The daily requirement is around 8 mg. women need more iron than men during reproductive age.

Good sources of iron are:

  • liver (but avoid this during pregnancy)
  • red meat, poultry and pork
  • beans
  • seafood
  • nuts
  • dried fruit, e.g. dried apricots, raisins
  • dark leafy vegetables
  • fortified breakfast cereals
  • soybean flour
  • Eggs (especially egg yolks)
  • Iron-fortified cereals

Zinc:

It is another important trace elements like iron. You are in quest of the importance of food. You will find it in all the cells throughout the body. Its main function is to help the body’s immune system to work properly. Moreover, it is essential for cell growth and cell division as well as wound healing. Besides, it plays a key role in breakdown carbohydrates. It is also necessary to sense smell and taste.

An adult male should take 11 mg daily whereas a female will take 8 mg.

Sources of zinc include

  • Animal protein like beef, lamb and pork
  • Nuts
  • Yeast
  • Legumes
  • Whole grains.

Iodine:




The human body requires iodine for making thyroid hormones. These hormones control metabolism along with some other essential functions. During pregnancy and infancy, thyroid hormones are required for the proper development of bones and brain. So you can easily understand the importance of food containing iodine.

The recommended daily intake (RDI) amount of iodine is around 150 mcg for the adults. During pregnancy and infancy, the requirement is higher.

  • Sources are
  • Iodized salt
  • Seaweed (kelp, kombu, nori, wakame)
  • Shrimp
  • Lima beans
  • Eggs
  • Fish like tuna and cod
  • Dairy products such as milk, cheese and yoghurt

Copper:

You are interested in the importance of food. Another essential trace mineral is copper. In fact, you need this for survival. They are present in all body tissues. Copper plays an important role in red blood cells creation, maintaining the immune system and the nerve cells.
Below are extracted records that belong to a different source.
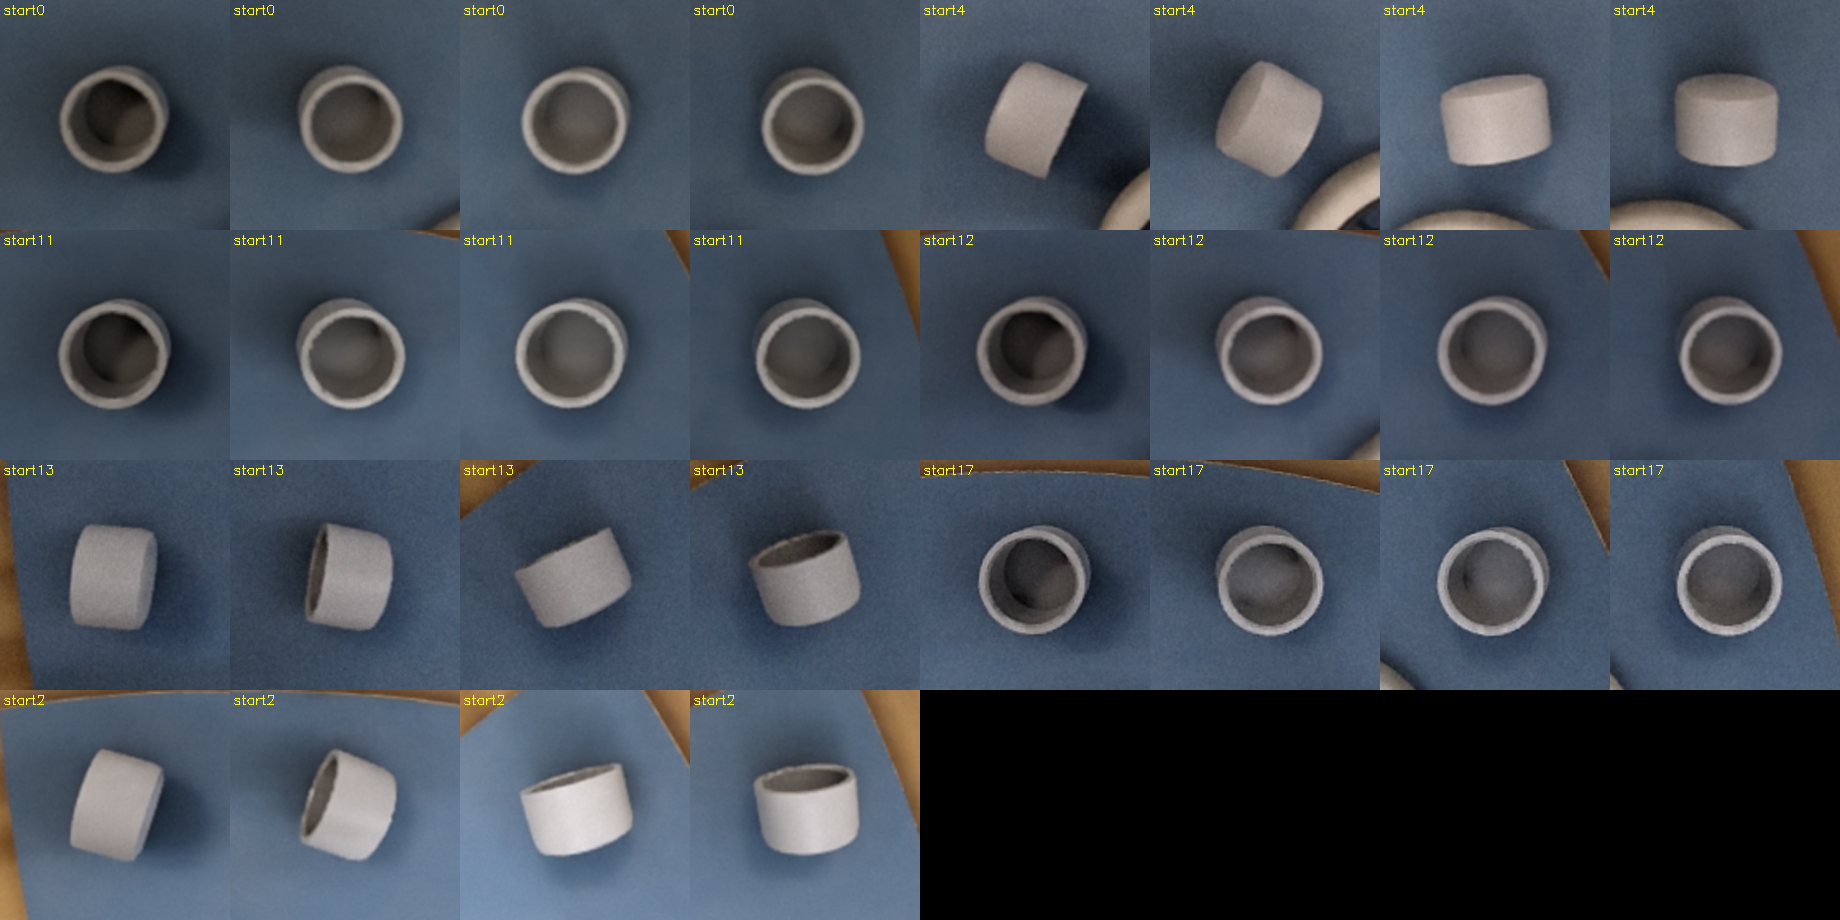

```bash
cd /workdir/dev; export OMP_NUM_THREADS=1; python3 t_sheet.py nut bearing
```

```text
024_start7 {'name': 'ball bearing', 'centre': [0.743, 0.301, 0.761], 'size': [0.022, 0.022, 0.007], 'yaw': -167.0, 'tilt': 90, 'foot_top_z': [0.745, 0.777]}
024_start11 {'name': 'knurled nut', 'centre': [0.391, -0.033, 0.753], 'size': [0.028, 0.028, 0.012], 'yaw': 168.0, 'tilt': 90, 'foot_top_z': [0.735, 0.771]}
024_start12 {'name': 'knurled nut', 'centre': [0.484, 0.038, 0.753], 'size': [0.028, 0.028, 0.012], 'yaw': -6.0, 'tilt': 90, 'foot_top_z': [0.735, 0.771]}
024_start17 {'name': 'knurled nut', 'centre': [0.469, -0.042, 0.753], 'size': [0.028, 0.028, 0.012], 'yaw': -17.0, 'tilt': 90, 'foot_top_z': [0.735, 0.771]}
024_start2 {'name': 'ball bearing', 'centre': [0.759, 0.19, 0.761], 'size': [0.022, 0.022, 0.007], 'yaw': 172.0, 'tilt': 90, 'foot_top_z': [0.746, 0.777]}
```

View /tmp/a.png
Moreover, it helps to form collagen, produce energy and absorb iron. It also keeps blood vessels and bones healthy. Besides, it helps to heal wounds and activities of several enzymes.

The recommended daily intake (RDI) amount of copper is around 900 mcg for the adults

Good sources include:

  • Shellfish such as oysters, lobster, crab.
  • whole grains
  • breakfast cereals
  • organ meats, such as kidneys and liver
  • dark leafy greens
  • beans
  • potatoes
  • dried fruits (black pepper, prunes, yeast, cocoa)
  • nuts like cashews and almonds

Manganese:

Manganese is necessary for several body functions such as amino acids, glucose, cholesterol and carbohydrates digestion. Furthermore, it helps to reduce inflammation, clot blood and form healthy bones. So you can see the importance of food containing manganese. Male adults require 2.3 mg and females 1.8 mg per day.

Small amounts of manganese are present in a variety of foods, including:

  • pineapple
  • avocado,
  • coconut,
  • blueberries
  • Whole grains and cereal like rice, wheat, quinoa, barley, oats
  • beans (pinto beans, kidney beans, soybeans)
  • Green leafy cruciferous veggies of kale, spinach
  • black and green teas
  • sweet potato
  • Nuts like peanuts, walnuts, almonds, pecans
  • raisin bran

Importance of food is very important for your survival as well as good health. I have tried to touch almost all the necessary food groups. However, you need to choose all your foods from the above foods in rotation. Actually, most food contains several nutrients of different groups. If you can take then in a balanced way, then you will be healthy. Take proper food daily and enjoy your life.